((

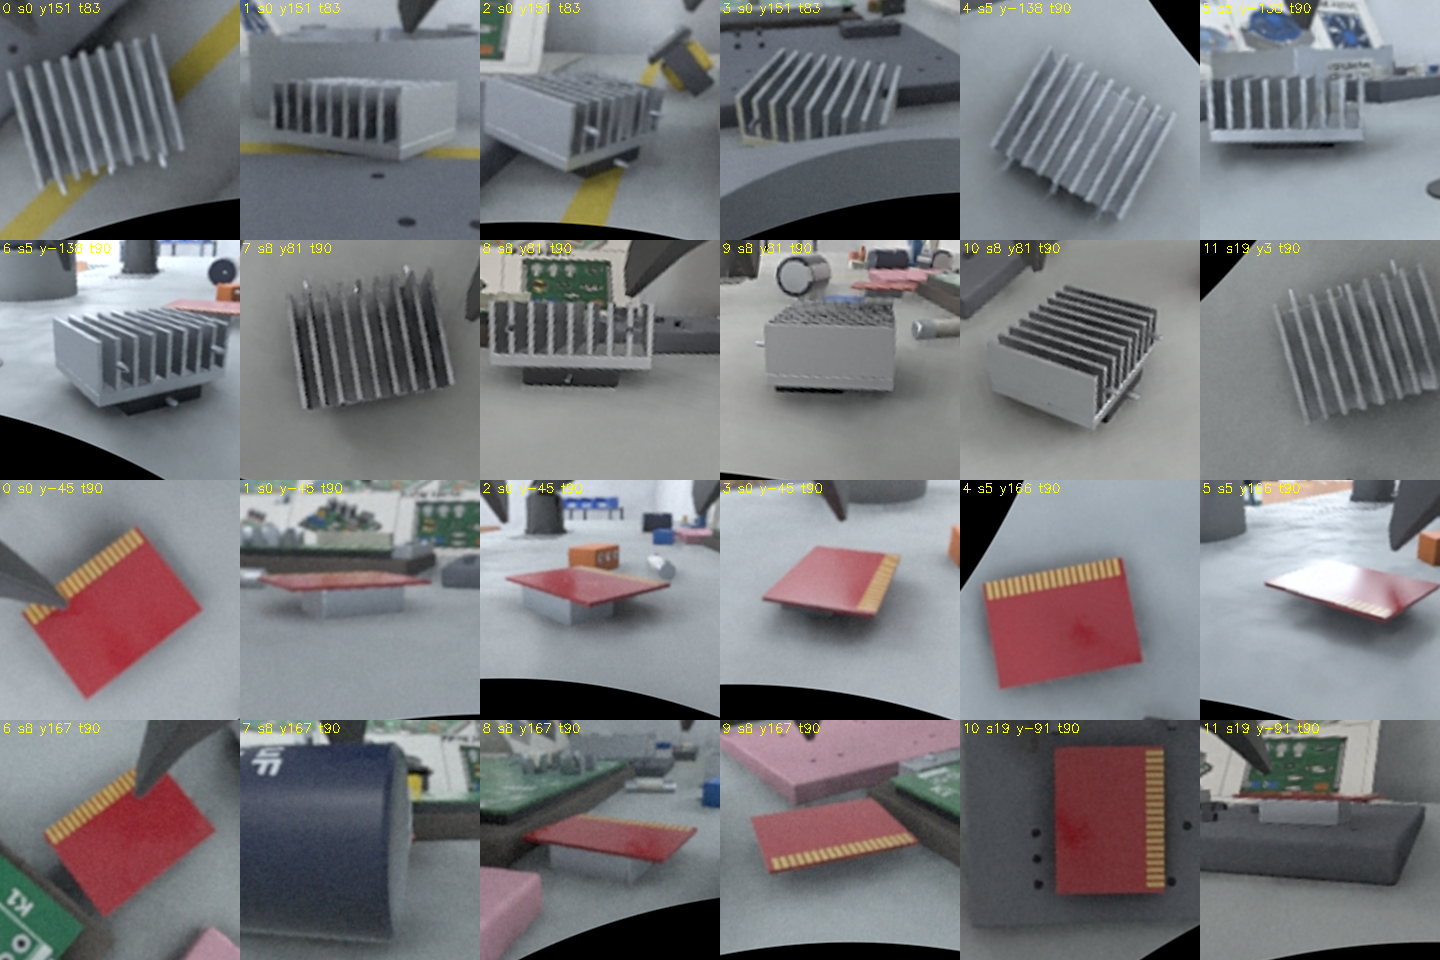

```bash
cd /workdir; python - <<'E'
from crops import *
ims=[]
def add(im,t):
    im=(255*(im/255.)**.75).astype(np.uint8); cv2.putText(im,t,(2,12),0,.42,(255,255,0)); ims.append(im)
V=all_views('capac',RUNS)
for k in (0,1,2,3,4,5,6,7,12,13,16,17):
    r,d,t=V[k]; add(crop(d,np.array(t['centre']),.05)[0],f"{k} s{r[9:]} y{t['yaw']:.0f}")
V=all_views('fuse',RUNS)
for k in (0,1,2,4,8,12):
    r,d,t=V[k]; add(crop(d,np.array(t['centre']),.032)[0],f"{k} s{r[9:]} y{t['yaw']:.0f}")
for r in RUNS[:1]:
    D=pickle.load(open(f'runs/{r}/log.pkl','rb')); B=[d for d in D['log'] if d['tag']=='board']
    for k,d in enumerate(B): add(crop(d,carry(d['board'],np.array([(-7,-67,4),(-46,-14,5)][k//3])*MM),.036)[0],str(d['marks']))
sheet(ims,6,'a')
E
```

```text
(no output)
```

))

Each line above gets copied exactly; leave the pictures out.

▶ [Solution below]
```bash
cd /workdir; python - <<'E'
from crops import *
ims=[]
def add(im,t):
    im=(255*(im/255.)**.75).astype(np.uint8); cv2.putText(im,t,(2,12),0,.42,(255,255,0)); ims.append(im)
V=all_views('capac',RUNS)
for k in (0,1,2,3,4,5,6,7,12,13,16,17):
    r,d,t=V[k]; add(crop(d,np.array(t['centre']),.05)[0],f"{k} s{r[9:]} y{t['yaw']:.0f}")
V=all_views('fuse',RUNS)
for k in (0,1,2,4,8,12):
    r,d,t=V[k]; add(crop(d,np.array(t['centre']),.032)[0],f"{k} s{r[9:]} y{t['yaw']:.0f}")
for r in RUNS[:1]:
    D=pickle.load(open(f'runs/{r}/log.pkl','rb')); B=[d for d in D['log'] if d['tag']=='board']
    for k,d in enumerate(B): add(crop(d,carry(d['board'],np.array([(-7,-67,4),(-46,-14,5)][k//3])*MM),.036)[0],str(d['marks']))
sheet(ims,6,'a')
E
```

```text
(no output)
```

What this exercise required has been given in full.